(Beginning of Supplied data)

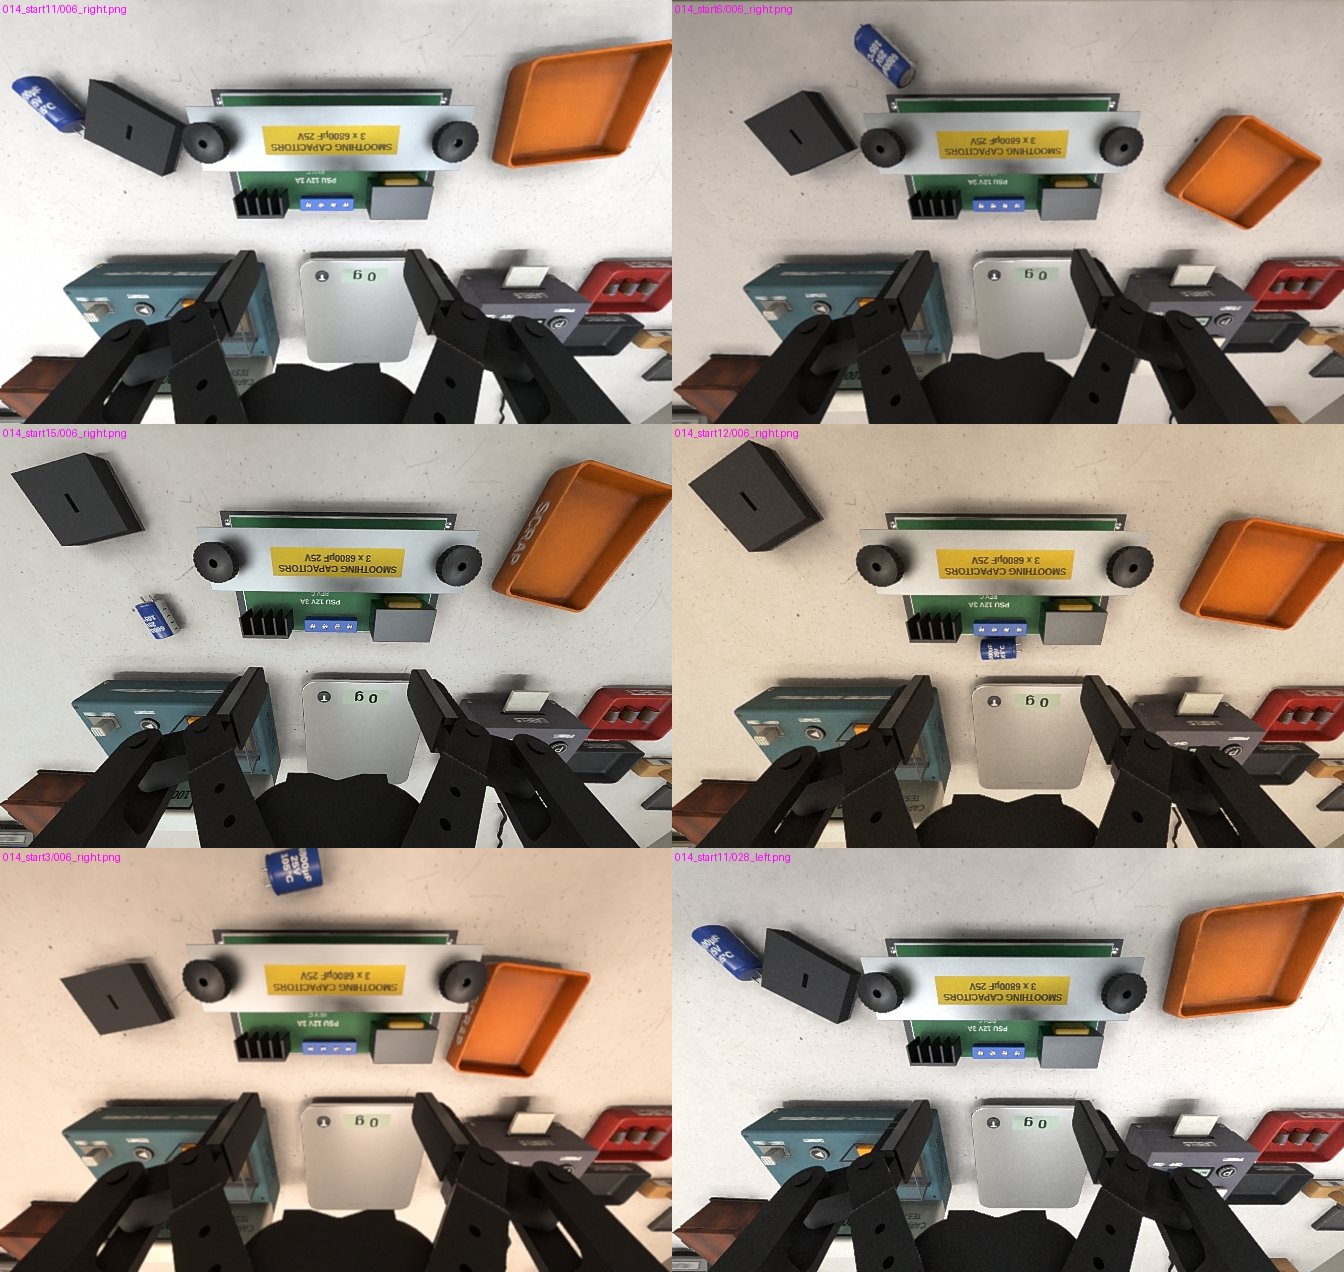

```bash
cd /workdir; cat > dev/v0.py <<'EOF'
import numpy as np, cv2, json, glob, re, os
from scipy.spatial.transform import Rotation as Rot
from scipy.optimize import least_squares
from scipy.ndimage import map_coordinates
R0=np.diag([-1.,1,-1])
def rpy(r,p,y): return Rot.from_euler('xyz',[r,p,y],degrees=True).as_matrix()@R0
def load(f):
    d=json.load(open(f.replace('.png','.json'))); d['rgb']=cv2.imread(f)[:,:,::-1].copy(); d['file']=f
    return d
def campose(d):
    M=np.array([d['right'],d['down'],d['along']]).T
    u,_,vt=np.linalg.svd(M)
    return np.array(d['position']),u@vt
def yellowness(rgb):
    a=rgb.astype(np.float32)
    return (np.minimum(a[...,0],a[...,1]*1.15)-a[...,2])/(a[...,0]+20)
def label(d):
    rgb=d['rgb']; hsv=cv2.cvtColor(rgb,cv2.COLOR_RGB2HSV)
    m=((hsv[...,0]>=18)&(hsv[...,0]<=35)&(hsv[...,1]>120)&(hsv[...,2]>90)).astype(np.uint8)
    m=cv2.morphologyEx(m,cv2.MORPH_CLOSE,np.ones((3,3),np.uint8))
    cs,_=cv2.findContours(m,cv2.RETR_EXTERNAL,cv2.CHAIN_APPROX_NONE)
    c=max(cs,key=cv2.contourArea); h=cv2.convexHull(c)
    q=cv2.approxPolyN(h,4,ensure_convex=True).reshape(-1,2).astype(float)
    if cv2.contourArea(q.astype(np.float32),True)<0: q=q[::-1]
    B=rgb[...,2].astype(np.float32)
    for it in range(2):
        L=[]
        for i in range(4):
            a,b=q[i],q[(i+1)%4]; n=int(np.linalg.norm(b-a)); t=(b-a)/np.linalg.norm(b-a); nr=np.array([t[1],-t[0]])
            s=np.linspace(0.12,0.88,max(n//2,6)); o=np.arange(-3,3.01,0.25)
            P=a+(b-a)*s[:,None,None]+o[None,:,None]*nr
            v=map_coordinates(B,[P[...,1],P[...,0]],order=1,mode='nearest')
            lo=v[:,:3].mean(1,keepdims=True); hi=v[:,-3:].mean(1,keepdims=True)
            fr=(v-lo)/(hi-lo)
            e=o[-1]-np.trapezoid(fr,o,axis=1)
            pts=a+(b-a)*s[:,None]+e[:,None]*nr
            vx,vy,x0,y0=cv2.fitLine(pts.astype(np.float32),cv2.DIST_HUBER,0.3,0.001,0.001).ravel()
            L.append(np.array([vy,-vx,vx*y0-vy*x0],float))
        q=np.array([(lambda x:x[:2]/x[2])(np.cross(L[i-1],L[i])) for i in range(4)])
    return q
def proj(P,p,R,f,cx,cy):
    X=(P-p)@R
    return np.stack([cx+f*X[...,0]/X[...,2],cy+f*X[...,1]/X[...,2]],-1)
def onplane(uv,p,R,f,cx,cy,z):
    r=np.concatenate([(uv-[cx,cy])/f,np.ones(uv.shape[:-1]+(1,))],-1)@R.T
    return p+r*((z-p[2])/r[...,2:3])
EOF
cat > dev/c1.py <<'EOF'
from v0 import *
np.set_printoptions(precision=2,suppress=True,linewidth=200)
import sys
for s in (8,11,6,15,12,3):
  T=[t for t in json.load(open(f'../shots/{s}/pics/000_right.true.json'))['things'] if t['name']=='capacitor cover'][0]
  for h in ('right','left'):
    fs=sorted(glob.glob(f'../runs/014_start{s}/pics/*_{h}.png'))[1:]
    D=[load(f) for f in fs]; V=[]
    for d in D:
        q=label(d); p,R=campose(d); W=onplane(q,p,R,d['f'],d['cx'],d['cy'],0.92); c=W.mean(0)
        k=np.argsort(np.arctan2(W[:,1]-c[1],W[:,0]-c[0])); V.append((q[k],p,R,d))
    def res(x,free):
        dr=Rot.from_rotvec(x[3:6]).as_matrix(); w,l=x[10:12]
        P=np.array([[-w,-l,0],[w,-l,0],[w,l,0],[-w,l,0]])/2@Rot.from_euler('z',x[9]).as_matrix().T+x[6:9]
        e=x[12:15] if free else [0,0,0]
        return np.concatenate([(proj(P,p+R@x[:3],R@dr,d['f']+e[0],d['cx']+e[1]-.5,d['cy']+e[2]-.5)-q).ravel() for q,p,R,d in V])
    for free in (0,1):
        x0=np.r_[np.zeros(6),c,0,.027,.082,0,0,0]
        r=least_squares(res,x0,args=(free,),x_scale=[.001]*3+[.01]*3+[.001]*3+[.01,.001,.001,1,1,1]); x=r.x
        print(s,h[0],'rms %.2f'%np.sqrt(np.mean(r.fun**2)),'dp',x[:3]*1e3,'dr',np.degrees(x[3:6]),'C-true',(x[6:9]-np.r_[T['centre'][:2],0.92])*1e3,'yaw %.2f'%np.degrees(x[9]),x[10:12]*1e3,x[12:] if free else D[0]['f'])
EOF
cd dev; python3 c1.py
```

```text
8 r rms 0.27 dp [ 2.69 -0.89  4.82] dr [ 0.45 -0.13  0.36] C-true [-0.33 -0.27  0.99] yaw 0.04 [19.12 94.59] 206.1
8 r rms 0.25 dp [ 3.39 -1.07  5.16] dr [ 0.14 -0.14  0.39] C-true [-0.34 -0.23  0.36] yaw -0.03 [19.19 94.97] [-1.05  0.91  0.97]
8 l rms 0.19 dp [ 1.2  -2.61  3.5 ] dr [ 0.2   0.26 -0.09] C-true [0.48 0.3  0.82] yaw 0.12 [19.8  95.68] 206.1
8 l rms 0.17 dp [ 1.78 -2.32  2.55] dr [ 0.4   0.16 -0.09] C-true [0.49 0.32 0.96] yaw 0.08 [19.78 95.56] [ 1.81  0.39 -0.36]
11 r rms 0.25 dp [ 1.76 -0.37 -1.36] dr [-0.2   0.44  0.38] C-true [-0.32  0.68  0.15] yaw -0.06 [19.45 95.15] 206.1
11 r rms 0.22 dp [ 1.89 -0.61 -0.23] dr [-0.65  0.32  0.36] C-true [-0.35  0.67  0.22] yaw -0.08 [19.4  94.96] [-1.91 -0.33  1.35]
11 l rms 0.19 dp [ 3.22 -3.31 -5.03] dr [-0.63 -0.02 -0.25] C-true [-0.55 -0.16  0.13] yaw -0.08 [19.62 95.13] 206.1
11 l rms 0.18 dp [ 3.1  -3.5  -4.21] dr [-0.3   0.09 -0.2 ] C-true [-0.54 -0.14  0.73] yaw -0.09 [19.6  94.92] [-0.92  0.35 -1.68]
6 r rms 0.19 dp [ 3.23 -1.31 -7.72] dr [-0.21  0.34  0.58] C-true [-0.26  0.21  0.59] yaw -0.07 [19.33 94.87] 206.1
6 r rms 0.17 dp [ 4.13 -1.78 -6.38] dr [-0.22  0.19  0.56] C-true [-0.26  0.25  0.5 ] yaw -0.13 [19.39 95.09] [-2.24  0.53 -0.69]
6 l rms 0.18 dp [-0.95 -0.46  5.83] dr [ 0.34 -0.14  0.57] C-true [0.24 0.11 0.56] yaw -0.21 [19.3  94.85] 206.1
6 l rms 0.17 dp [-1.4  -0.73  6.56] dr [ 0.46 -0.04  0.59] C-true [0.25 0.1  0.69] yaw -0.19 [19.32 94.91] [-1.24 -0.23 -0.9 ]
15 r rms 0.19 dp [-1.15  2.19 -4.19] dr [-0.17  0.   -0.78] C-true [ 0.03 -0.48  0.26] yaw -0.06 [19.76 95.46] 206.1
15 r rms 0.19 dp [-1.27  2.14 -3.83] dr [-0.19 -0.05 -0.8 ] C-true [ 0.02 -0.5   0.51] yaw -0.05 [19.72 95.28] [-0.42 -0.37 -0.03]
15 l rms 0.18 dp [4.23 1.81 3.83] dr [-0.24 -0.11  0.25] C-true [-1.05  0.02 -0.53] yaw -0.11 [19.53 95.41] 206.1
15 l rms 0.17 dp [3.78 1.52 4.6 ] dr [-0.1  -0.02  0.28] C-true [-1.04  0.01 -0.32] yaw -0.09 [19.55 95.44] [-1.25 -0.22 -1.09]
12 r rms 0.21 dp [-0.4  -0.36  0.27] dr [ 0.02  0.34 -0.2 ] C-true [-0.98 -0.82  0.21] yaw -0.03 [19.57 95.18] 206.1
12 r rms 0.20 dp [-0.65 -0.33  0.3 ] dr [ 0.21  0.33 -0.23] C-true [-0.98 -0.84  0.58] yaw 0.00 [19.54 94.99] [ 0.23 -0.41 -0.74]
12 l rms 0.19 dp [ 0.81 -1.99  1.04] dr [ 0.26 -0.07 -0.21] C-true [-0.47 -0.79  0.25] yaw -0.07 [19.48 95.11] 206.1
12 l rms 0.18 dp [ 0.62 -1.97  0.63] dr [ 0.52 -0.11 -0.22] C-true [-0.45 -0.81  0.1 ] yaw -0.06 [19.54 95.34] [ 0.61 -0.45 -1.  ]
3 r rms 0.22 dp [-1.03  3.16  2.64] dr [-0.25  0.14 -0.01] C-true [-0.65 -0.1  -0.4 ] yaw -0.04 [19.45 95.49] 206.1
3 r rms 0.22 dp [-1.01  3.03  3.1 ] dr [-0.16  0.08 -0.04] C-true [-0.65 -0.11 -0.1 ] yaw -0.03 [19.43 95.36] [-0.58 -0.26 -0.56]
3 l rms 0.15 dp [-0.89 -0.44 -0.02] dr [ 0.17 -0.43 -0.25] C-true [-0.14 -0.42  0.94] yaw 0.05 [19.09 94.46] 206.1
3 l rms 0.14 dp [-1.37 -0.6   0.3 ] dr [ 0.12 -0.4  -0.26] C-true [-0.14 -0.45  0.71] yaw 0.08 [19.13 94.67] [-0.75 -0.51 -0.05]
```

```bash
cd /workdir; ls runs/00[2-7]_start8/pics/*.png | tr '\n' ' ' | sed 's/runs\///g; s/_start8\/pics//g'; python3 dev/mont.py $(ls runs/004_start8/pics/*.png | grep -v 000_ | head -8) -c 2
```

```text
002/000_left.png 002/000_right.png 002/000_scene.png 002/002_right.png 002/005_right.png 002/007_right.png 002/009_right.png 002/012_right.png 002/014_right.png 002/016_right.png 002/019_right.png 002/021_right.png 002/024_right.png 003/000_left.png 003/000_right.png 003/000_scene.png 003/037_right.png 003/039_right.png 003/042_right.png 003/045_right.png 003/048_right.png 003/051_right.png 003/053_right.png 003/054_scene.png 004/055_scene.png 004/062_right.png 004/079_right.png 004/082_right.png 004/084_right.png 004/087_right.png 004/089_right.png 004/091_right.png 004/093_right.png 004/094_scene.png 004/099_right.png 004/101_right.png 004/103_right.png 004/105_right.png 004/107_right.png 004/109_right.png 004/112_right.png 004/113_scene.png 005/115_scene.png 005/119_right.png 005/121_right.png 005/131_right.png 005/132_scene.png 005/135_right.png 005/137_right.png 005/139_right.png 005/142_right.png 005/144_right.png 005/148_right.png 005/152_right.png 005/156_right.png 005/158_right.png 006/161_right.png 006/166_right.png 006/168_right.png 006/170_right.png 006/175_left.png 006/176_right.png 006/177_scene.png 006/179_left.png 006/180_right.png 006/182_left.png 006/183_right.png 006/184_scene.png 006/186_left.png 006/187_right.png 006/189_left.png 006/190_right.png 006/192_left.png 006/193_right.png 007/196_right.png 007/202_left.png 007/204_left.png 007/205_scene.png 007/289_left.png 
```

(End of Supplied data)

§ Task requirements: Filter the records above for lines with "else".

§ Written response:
        e=x[12:15] if free else [0,0,0]
        print(s,h[0],'rms %.2f'%np.sqrt(np.mean(r.fun**2)),'dp',x[:3]*1e3,'dr',np.degrees(x[3:6]),'C-true',(x[6:9]-np.r_[T['centre'][:2],0.92])*1e3,'yaw %.2f'%np.degrees(x[9]),x[10:12]*1e3,x[12:] if free else D[0]['f'])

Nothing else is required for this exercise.